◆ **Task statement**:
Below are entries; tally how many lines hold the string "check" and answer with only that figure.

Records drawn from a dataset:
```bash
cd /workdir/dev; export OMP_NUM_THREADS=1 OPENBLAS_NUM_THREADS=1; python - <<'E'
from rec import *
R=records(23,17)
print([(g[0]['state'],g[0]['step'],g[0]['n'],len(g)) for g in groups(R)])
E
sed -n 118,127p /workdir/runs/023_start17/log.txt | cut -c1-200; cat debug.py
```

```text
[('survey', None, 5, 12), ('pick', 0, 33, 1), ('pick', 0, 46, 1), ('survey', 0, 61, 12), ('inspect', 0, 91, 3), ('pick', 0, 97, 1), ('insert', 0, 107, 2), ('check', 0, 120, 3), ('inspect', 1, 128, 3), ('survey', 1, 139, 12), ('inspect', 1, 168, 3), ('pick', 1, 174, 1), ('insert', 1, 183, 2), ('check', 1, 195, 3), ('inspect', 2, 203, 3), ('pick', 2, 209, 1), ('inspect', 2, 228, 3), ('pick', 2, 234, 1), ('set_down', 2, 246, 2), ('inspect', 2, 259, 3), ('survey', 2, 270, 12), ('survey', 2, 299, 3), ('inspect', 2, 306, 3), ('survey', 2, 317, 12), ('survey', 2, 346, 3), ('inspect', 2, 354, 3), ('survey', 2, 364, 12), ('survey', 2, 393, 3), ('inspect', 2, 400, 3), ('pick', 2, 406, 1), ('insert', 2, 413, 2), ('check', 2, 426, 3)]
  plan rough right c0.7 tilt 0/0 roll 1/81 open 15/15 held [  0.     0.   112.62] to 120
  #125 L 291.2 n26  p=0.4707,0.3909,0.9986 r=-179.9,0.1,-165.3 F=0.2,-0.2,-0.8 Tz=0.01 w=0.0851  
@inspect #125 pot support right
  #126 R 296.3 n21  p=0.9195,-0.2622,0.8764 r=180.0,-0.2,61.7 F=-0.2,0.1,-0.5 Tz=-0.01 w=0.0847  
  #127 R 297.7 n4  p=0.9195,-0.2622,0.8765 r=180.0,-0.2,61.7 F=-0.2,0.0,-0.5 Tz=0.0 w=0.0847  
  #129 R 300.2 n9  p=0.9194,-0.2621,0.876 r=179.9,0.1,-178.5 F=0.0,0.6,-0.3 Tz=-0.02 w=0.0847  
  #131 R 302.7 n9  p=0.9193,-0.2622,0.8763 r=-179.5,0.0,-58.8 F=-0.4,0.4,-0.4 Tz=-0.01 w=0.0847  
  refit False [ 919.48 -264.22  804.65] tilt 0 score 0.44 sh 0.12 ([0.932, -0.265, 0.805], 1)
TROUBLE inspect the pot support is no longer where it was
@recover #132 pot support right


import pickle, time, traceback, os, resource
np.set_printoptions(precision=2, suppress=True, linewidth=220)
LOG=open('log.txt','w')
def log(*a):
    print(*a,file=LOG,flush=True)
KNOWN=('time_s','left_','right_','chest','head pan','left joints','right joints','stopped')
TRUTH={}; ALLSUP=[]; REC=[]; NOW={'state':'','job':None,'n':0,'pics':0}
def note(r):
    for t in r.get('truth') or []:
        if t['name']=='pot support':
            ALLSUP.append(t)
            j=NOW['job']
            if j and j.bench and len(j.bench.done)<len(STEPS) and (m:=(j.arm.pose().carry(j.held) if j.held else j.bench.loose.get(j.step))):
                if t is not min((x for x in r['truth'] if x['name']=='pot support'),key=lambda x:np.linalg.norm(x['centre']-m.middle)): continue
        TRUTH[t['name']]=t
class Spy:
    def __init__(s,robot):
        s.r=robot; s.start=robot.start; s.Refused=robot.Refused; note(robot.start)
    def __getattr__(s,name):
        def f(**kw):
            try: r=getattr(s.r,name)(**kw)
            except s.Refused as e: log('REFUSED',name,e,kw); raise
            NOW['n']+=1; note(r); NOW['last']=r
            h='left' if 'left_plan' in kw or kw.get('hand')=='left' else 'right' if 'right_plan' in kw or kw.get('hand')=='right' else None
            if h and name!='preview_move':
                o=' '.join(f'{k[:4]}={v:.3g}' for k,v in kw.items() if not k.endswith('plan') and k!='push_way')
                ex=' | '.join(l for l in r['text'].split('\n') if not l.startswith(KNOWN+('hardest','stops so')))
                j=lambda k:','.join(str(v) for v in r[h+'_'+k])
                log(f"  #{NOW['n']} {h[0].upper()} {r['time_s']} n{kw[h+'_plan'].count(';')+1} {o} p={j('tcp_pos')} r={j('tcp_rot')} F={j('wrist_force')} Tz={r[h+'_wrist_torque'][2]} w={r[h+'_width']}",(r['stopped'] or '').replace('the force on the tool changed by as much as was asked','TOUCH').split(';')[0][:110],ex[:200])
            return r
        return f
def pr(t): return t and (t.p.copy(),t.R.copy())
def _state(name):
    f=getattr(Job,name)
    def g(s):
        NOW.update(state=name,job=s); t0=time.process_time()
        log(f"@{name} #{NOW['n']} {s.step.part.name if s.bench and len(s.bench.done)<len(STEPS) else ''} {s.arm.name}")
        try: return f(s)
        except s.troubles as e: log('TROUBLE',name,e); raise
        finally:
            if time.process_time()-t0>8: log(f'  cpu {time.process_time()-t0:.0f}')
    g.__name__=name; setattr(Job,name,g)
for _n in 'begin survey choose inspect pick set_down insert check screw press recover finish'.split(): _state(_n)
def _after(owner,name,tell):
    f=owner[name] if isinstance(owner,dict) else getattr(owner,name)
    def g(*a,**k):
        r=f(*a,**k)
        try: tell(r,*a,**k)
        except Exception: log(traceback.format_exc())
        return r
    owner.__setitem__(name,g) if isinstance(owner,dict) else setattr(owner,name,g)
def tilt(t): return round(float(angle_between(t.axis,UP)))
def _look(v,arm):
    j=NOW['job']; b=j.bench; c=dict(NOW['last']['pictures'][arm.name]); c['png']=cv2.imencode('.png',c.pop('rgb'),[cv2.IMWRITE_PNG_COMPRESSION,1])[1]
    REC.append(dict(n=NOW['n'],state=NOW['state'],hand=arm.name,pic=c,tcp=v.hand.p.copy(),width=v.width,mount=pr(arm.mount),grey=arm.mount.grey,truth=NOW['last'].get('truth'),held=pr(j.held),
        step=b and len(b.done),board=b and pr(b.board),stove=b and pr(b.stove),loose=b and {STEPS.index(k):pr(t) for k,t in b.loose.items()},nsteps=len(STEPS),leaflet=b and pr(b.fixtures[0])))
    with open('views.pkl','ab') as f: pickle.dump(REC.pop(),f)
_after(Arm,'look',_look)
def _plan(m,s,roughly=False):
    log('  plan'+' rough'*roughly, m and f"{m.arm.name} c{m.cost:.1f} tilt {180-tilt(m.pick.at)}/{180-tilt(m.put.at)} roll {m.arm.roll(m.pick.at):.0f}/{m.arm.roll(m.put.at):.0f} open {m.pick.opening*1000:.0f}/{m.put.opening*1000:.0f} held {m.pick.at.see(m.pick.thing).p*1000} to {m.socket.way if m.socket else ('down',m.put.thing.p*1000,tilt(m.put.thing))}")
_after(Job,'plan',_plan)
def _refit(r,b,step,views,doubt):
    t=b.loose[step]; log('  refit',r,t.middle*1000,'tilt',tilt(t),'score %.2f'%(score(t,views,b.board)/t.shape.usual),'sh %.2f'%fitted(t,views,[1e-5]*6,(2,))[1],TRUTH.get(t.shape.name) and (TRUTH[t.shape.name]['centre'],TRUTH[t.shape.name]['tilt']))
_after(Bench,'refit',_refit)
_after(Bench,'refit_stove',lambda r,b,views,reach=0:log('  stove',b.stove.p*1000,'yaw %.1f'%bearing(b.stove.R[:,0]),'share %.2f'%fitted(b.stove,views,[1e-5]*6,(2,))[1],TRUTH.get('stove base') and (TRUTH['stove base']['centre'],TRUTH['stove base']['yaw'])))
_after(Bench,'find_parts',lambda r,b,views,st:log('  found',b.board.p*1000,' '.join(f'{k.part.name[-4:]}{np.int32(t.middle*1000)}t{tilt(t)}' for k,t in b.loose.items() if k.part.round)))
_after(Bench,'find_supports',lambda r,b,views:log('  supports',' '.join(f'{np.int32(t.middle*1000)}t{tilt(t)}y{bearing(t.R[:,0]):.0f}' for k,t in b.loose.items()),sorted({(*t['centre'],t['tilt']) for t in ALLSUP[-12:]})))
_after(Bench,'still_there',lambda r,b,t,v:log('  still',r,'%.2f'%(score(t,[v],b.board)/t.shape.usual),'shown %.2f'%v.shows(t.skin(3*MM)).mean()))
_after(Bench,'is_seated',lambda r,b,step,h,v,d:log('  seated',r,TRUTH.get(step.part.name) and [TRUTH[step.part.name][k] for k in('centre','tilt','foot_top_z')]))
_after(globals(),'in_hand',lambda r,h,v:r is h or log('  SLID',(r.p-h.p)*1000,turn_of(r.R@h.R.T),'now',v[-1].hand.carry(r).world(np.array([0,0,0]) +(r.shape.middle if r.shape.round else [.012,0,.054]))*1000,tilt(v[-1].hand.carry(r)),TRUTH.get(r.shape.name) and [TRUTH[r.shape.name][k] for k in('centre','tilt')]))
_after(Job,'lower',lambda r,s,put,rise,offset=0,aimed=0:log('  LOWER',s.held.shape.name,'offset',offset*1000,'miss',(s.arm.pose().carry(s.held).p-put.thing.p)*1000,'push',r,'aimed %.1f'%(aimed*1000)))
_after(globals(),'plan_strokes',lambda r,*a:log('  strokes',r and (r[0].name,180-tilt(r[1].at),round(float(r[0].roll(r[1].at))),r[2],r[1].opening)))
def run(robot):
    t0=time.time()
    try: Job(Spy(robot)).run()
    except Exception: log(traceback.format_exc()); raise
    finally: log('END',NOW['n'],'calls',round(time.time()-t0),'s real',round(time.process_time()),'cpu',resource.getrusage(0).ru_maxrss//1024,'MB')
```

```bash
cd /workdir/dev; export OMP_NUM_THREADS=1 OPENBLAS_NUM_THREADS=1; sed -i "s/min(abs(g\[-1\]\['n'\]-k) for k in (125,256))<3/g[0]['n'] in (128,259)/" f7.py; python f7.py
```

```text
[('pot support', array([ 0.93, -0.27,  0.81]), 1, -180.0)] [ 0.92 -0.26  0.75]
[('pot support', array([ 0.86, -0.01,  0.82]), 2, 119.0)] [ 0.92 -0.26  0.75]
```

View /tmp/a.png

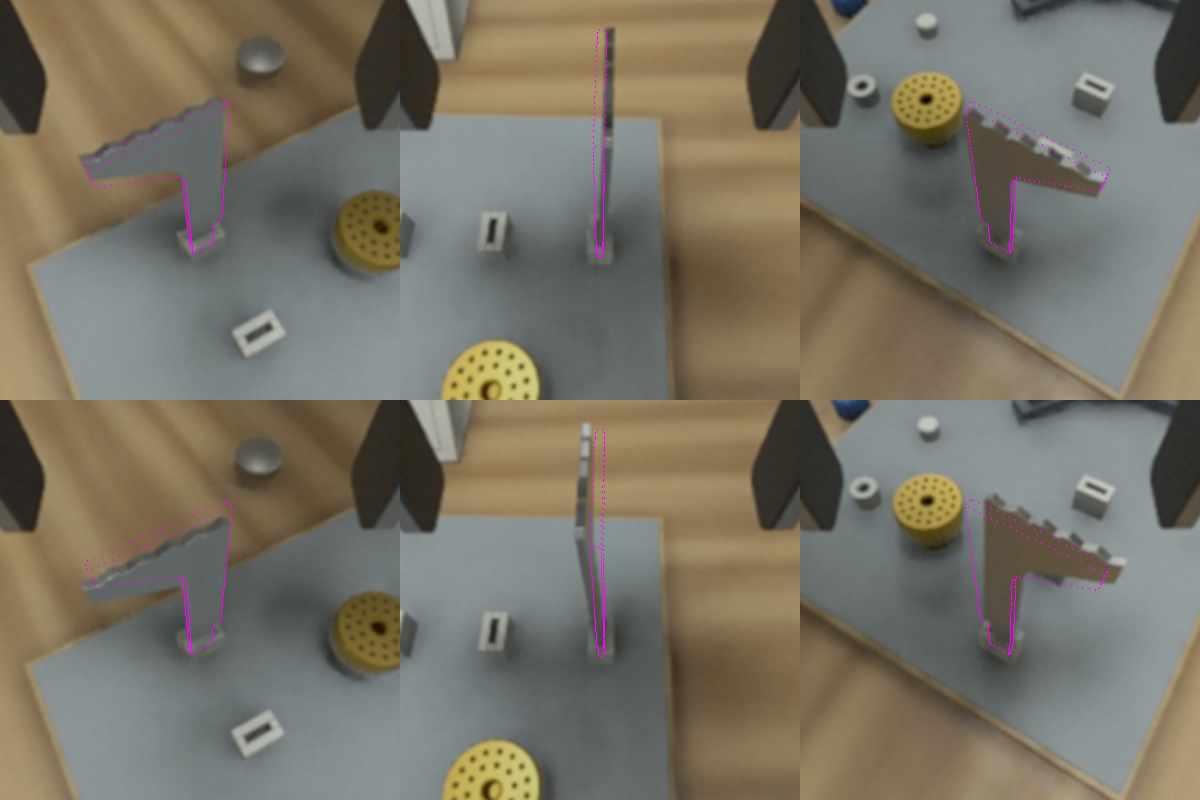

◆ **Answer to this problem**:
2